For most seed varieties, the company keeps stock on hand that’s robust enough to stretch for multiple years. But popular seeds — especially those embraced by gardening newbies — are completely sold out until more can be grown, a process that takes at least a year.

“The one that we’re probably most bummed about is the Cherokee purple tomato,” Smith says. “That one is our bestselling tomato, and it’s totally out of stock. So far, we can’t get it from anywhere, and we suspect it’s probably sold out for the season.”

Kinks in the chain

Supply chain difficulties have created complications for Banner, which trickle down to the farmers the company serves. “When we receive a late shipment, then also find out that some varieties are not available, we have to work on substitutions or communicating with our customers on options, which all delays our sowing, and then that delays when our customers can plant,” says Mast.

While Simmons isn’t happy that many seeds he’d planned on planting, such as sungold tomatoes, were unavailable this winter when he needed to start them for timely summer harvests, he pivoted by selecting other varieties. But he worries that supply issues that continue through the growing season may ultimately reduce income for small farms.

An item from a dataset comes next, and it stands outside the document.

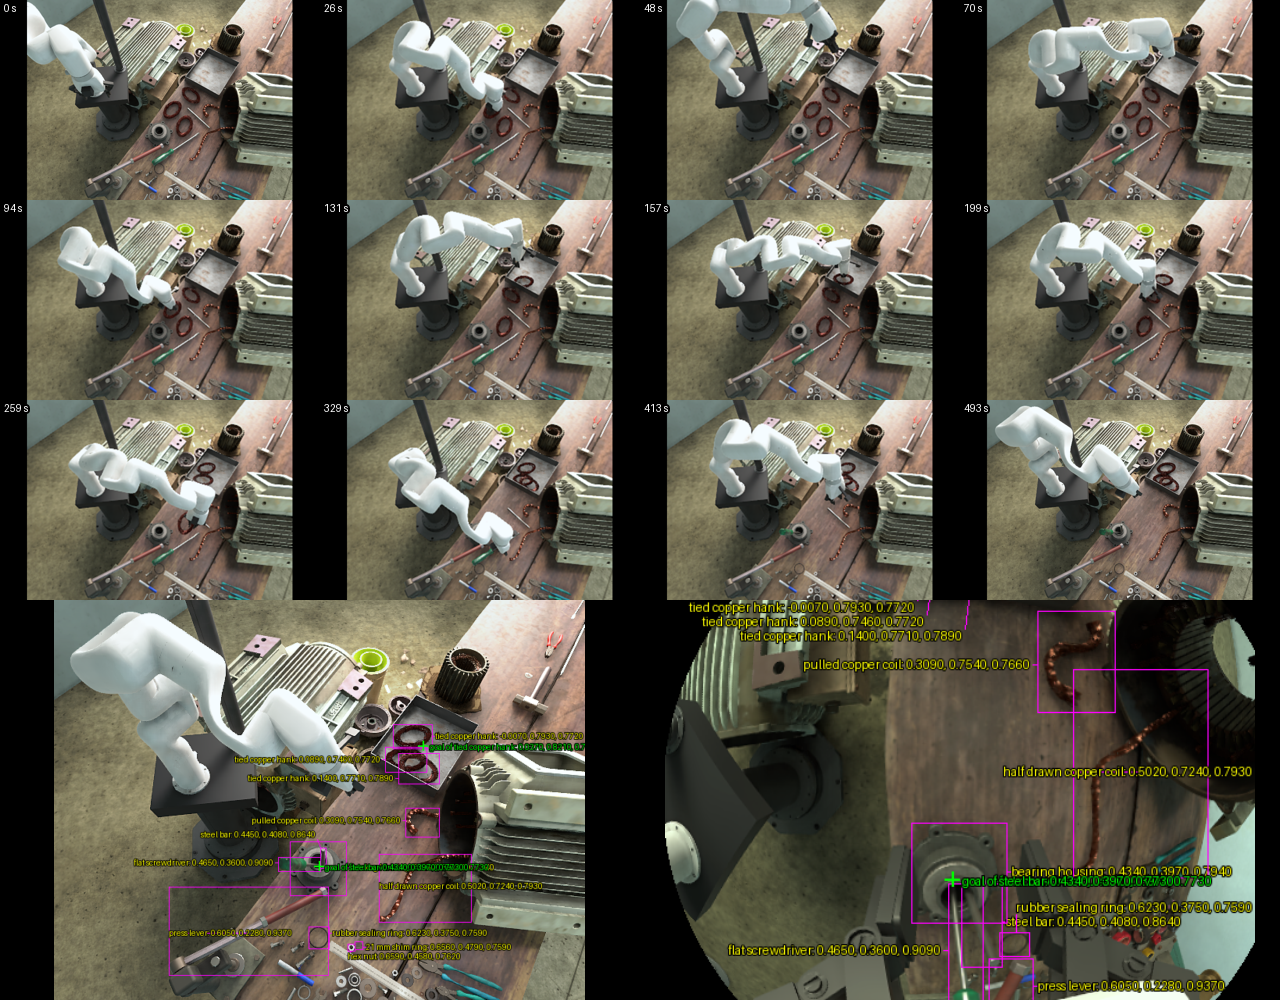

“In market gardening, the strategy is to keep it moving — let’s crop this thing out, reamend it, and replant. … Timing is key in succession planting, so I think that the shortage of seeds might impact the capacity to have the successions be consistent because the supply isn’t consistent,” Simmons explains. “All we know is how things are right now; we have no idea what it will be like for people ordering in June for getting all their brassicas ready for the fall.”

Growers who contract with seed companies, however, including several local farms that produce for Sow True, could benefit from the situation. “Some of them are getting bigger contracts than they might have otherwise gotten, which is an opportunity for them,” Smith points out.

And when the harvests come in on those new contracts, the nation’s seed supply will rebound, she adds. As early as April of last year, we were looking at adding new contracts for seed that we hadn’t planned to have grown out, but we could see demand was increasing,” she says. “And we’ve added more contracts this year, so the production is ramping up. It’s going to catch up; it just is going to take a little time.”

Meanwhile, home gardeners vexed by the prospect of a summer without Cherokee purples can follow Simmons’ lead and break fresh ground in their gardens by trying out varieties that are new to them, Smith says. There were, for example, 18 varieties of slicing tomato seeds still in stock on Sow True’s website when she spoke with Xpress.

To the gardening public who’s worried about the seed shortage, I would say try to be excited about trying something new this year,” she says. “Try not to panic or feel too upset that your old favorites aren’t there, because they’ll come back.”